Botswanan grocery retailer

Choppies Enterprises Limited is a Botswana multinational supermarket retailer headquartered in Gaborone, Botswana. The retailer initially sold only food-based goods (both fresh groceries and wholesale long-life foods) and other fast-moving consumer goods. By 2024, Choppies had 161 stores in 4 countries.

Choppies became a listed company on the Botswana Stock Exchange on January 26, 2012, and is a constituent of the BSE Domestic Company Index with an approximate market capitalization of P2.4 billion as of December 20, 2012.

==History==

Choppies was founded in 1986 with a single store, Wayside Supermarket (Proprietary) Limited, in Lobatse by the Chopdat family. A second store was opened in 1993.

By 1999, the company operated only two stores.
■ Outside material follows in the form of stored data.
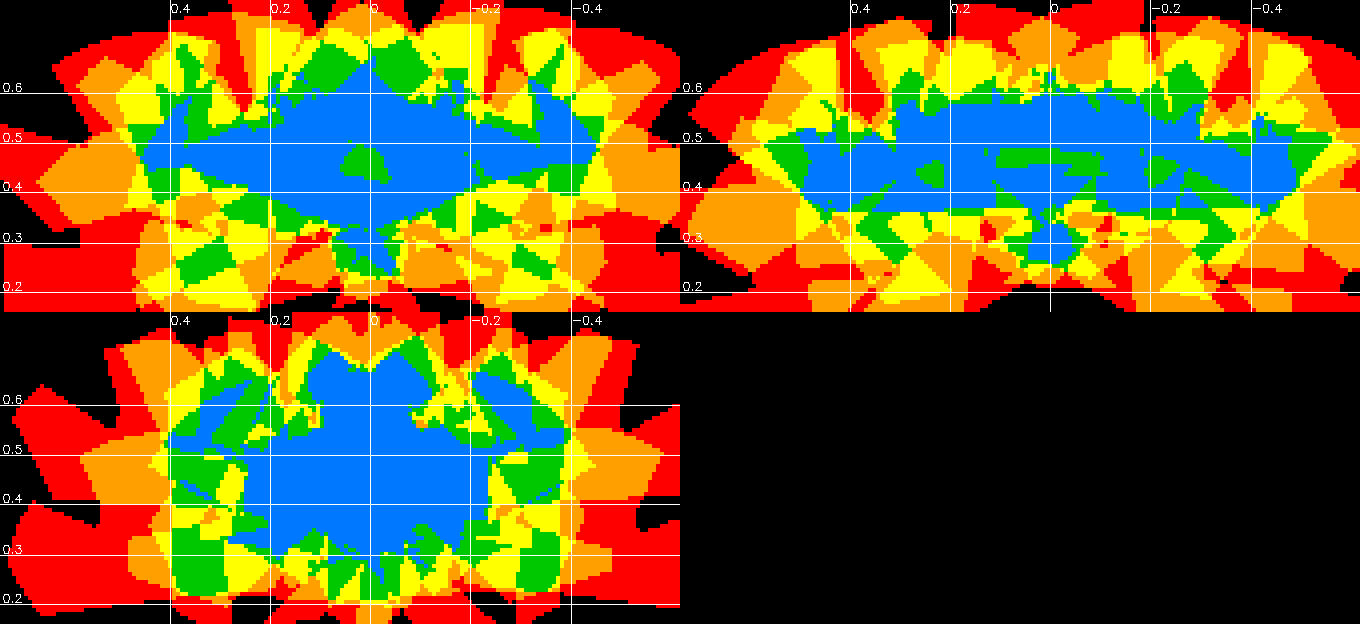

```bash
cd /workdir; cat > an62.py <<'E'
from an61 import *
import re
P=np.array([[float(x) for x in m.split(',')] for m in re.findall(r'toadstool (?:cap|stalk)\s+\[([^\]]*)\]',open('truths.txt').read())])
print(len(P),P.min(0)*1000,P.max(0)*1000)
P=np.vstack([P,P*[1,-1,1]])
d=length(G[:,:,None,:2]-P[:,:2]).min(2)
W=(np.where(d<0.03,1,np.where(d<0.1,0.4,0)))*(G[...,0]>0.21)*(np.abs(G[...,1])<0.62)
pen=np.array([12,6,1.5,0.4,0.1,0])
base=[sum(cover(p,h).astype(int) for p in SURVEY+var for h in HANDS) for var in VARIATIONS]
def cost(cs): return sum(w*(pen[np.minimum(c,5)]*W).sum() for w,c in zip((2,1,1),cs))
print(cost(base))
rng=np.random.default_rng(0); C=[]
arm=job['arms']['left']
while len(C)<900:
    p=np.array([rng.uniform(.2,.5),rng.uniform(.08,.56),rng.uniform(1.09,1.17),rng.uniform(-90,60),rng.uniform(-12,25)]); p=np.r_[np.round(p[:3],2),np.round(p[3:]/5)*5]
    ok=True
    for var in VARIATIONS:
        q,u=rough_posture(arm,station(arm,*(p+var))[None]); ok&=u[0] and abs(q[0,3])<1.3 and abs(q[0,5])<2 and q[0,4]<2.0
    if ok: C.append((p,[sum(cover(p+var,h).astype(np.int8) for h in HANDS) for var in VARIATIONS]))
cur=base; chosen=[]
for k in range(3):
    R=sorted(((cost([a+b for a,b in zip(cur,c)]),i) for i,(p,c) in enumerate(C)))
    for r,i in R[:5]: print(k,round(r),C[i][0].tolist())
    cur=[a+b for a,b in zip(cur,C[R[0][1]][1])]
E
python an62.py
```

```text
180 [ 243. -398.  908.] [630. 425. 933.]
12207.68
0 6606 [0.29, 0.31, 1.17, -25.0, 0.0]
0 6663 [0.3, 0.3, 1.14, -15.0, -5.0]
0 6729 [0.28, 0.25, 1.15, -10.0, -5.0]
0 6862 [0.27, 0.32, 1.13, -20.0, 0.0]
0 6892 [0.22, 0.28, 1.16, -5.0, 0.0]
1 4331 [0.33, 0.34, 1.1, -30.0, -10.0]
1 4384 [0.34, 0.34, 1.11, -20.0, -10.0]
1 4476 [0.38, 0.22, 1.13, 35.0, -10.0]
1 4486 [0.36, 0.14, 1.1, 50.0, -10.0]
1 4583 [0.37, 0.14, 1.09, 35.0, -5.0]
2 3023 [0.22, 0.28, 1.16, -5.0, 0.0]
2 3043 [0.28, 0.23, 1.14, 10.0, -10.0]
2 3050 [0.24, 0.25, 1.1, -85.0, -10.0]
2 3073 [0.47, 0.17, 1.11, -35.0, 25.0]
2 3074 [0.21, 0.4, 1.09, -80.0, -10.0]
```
Since then, it has grown to become a dominant player in Botswana’s fast-moving consumer goods (FMCG) industry. The management team includes founding members Mr. Farouk Ismail, the current Deputy Chairman, and Mr. Ramachandaran Ottapathu, the current CEO. Both are major shareholders, each holding 34.2% of the company’s shares. In 2003, the group consolidated its operations under one structure, having previously operated under various franchise names.

Due to its exponential growth since 1999, there was growing demand for Choppies to be listed on the national stock exchange. The management team agreed, and the company was listed on the Botswana Stock Exchange on January 26, 2012. Grant Thornton was appointed to oversee the administration of the initial public offering, which saw 1.2 billion shares listed at BWP 1.15 per share, with 25% offered to the public. The IPO was the largest in the exchange’s history, raising BWP 350 million through the IPO and private placement, and was oversubscribed by up to 400%.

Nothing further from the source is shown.